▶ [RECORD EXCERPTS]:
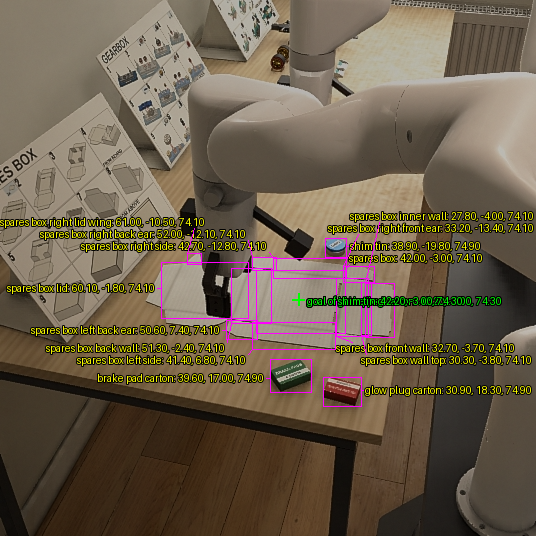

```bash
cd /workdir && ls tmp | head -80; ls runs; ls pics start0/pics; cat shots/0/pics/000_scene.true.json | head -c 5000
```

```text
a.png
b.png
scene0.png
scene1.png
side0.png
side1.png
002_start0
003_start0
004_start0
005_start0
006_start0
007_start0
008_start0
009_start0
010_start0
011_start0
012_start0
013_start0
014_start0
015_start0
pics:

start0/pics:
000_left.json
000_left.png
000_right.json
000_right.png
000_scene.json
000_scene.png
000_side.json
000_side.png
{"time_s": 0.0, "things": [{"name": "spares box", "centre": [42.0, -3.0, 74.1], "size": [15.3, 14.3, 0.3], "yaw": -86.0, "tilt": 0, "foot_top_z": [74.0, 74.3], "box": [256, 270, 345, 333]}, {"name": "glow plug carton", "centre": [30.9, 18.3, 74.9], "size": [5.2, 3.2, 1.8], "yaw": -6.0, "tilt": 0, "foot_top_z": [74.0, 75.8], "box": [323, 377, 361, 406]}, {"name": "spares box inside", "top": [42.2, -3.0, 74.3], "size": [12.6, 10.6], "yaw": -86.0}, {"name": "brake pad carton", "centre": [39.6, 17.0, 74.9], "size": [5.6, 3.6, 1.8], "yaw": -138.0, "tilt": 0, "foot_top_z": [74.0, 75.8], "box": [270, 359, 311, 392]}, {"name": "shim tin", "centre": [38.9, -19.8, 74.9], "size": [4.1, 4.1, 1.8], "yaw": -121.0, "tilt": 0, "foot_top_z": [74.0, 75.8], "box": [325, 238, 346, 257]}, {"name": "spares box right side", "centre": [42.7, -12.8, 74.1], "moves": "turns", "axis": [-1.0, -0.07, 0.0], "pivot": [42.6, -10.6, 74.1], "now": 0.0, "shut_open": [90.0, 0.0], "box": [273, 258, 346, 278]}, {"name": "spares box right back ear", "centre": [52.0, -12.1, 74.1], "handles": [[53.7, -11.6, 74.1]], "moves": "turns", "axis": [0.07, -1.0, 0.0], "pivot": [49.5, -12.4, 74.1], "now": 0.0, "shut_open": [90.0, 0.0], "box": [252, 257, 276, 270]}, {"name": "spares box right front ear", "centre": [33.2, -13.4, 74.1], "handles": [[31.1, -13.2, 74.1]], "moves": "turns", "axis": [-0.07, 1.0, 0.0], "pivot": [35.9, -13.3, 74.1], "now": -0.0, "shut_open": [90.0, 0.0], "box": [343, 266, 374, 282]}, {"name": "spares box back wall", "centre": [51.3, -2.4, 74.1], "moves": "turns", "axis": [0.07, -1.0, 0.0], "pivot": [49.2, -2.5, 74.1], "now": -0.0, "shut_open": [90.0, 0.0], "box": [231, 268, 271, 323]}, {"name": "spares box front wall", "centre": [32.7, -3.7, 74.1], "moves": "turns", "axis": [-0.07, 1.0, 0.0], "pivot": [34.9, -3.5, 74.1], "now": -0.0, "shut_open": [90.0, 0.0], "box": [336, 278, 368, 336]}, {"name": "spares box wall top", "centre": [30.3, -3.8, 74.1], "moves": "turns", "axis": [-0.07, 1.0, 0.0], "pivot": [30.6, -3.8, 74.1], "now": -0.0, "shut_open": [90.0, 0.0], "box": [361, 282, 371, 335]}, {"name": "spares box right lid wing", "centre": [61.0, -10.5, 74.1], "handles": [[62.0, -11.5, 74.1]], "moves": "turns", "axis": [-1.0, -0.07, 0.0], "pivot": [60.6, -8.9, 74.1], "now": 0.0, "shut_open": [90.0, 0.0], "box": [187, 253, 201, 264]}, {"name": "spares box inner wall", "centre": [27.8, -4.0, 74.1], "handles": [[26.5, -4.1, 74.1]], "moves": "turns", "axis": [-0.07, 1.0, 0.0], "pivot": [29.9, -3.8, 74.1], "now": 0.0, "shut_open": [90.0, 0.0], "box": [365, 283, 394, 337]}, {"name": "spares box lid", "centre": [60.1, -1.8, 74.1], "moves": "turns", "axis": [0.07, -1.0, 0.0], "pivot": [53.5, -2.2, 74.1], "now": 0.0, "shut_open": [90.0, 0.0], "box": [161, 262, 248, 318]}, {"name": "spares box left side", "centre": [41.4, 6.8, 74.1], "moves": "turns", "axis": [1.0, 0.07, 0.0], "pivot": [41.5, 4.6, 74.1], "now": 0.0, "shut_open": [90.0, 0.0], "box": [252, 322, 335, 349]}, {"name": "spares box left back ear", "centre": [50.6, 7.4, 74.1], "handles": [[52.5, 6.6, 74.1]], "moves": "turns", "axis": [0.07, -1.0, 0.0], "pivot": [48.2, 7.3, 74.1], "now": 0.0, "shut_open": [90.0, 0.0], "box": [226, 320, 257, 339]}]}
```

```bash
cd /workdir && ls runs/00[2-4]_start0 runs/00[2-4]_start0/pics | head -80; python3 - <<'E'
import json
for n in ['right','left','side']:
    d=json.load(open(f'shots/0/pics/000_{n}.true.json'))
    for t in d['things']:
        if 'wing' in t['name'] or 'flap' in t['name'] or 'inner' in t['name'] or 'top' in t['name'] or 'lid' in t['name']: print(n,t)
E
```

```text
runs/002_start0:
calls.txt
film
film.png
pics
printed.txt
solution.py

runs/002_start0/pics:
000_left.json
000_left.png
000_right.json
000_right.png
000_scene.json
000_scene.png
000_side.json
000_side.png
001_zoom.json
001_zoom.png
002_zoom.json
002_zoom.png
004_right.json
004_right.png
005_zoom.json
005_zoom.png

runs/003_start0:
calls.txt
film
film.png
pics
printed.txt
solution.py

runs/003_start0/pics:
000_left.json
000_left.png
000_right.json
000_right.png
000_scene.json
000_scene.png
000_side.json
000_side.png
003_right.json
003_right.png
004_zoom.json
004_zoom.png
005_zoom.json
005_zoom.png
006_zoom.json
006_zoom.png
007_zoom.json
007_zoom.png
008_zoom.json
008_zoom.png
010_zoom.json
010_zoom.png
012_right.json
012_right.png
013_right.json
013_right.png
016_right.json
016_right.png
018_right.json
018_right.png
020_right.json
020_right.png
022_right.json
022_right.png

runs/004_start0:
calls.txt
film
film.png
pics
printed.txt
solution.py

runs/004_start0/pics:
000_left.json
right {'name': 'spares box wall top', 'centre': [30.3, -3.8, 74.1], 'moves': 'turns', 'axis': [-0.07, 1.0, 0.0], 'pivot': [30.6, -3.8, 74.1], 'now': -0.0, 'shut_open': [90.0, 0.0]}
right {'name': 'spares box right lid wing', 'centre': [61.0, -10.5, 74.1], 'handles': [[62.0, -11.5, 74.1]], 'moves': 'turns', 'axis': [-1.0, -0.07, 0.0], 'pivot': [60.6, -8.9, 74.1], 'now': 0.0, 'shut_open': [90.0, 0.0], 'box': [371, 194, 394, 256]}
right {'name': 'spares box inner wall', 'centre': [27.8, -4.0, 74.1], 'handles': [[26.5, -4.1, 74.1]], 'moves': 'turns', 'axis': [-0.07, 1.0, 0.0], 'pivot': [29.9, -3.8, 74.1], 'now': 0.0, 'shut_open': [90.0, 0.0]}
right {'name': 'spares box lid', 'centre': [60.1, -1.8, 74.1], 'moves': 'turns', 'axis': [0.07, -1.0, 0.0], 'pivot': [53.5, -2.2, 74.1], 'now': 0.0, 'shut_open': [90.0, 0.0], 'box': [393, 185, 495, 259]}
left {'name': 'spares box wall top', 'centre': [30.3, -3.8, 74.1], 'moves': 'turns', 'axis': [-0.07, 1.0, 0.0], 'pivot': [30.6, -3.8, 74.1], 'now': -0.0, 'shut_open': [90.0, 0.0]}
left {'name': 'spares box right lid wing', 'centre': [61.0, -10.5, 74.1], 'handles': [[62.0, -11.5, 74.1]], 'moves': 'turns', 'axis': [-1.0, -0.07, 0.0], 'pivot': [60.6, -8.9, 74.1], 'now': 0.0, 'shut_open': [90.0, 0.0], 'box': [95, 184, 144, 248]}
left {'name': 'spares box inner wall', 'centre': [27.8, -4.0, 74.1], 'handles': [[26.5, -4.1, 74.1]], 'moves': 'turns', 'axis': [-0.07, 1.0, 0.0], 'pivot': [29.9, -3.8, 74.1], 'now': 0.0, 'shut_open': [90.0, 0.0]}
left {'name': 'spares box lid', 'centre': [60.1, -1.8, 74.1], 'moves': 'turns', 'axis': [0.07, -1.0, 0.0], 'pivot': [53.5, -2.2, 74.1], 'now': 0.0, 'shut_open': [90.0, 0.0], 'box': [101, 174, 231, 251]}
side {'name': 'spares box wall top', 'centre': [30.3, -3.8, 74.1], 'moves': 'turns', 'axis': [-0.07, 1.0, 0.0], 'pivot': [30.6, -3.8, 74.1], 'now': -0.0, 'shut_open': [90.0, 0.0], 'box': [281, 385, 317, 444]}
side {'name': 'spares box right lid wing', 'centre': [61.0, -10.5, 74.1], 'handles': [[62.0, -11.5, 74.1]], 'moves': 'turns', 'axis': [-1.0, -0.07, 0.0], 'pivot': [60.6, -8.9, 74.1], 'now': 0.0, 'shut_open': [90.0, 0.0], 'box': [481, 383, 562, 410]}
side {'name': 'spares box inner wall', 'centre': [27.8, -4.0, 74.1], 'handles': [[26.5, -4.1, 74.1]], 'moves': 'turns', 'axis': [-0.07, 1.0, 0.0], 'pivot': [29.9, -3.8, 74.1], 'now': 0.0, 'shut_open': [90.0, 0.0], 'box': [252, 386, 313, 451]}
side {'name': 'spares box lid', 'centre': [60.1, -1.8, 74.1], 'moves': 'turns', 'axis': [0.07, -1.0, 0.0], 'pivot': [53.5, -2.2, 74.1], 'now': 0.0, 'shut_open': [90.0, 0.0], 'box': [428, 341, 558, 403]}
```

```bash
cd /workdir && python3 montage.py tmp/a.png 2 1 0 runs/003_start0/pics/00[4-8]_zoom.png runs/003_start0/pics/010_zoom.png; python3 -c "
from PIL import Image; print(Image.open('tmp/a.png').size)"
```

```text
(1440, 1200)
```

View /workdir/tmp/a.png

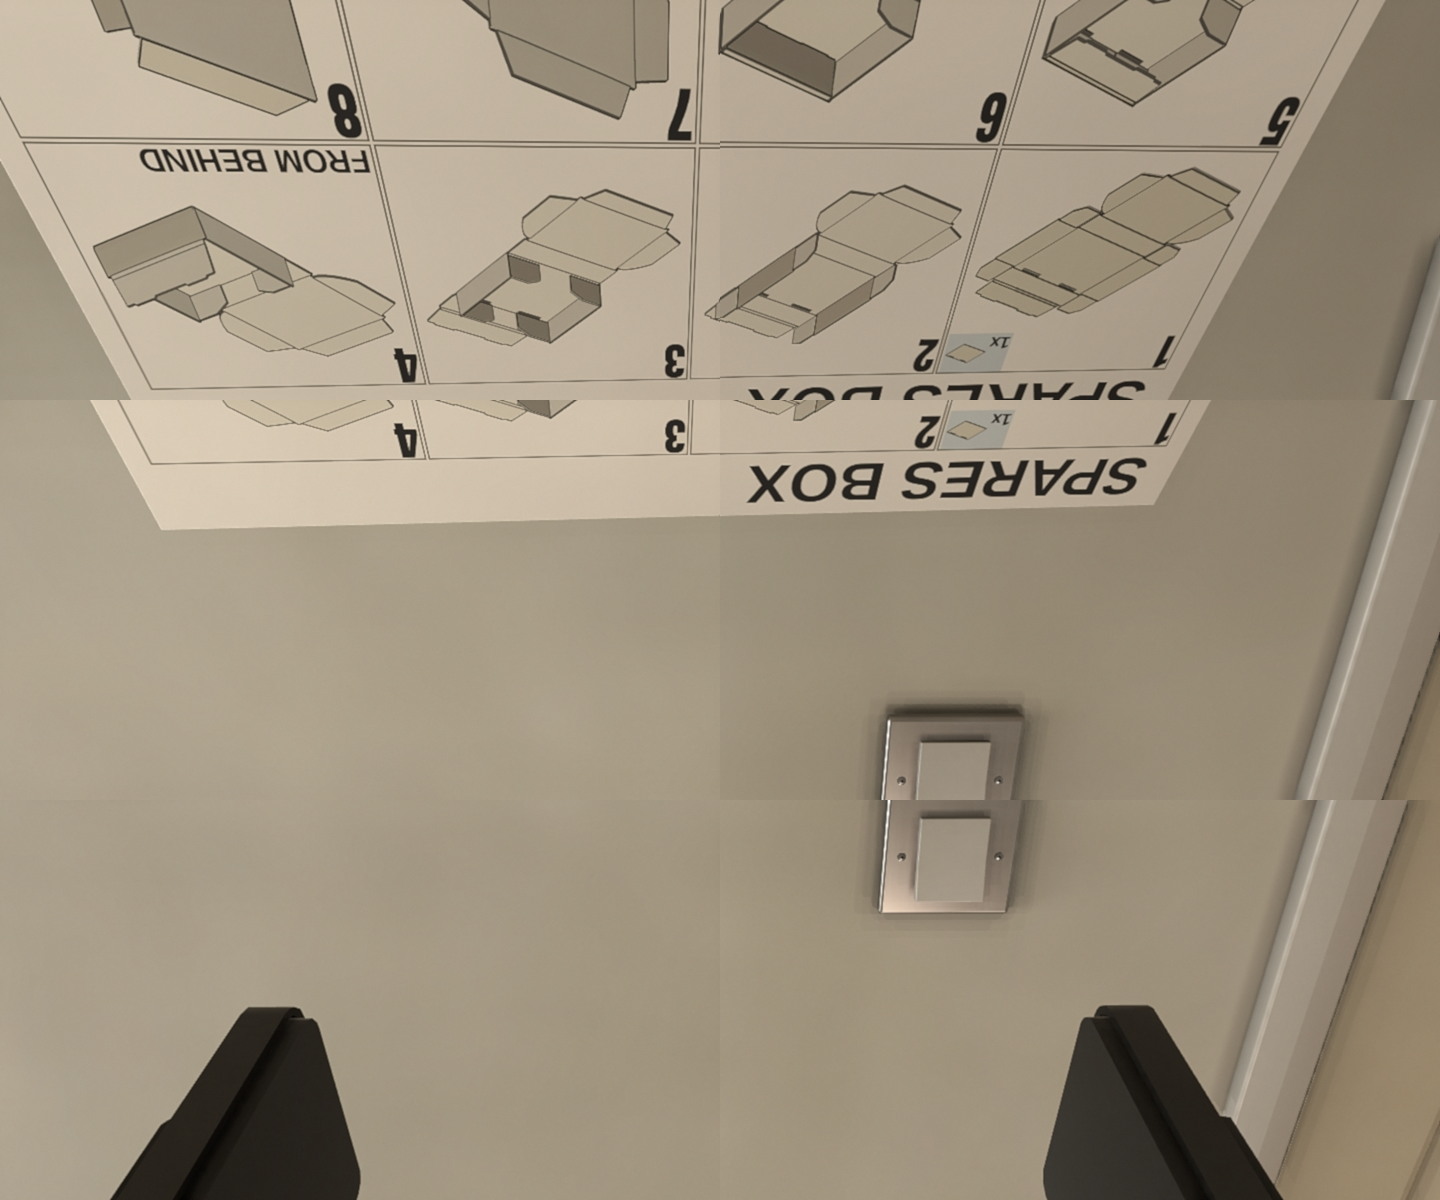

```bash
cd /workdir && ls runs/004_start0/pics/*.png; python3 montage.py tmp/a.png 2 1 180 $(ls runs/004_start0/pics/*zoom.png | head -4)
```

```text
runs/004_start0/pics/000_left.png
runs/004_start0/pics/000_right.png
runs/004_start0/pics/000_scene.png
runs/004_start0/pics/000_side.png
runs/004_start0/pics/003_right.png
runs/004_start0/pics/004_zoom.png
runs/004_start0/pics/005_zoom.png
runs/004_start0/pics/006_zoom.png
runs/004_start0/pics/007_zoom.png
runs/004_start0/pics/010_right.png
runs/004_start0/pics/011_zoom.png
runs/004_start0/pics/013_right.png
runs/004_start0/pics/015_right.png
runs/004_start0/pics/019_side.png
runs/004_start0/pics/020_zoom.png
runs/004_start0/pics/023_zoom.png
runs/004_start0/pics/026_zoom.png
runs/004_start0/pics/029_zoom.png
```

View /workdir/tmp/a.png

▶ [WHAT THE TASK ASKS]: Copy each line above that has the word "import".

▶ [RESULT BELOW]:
import json
from PIL import Image; print(Image.open('tmp/a.png').size)"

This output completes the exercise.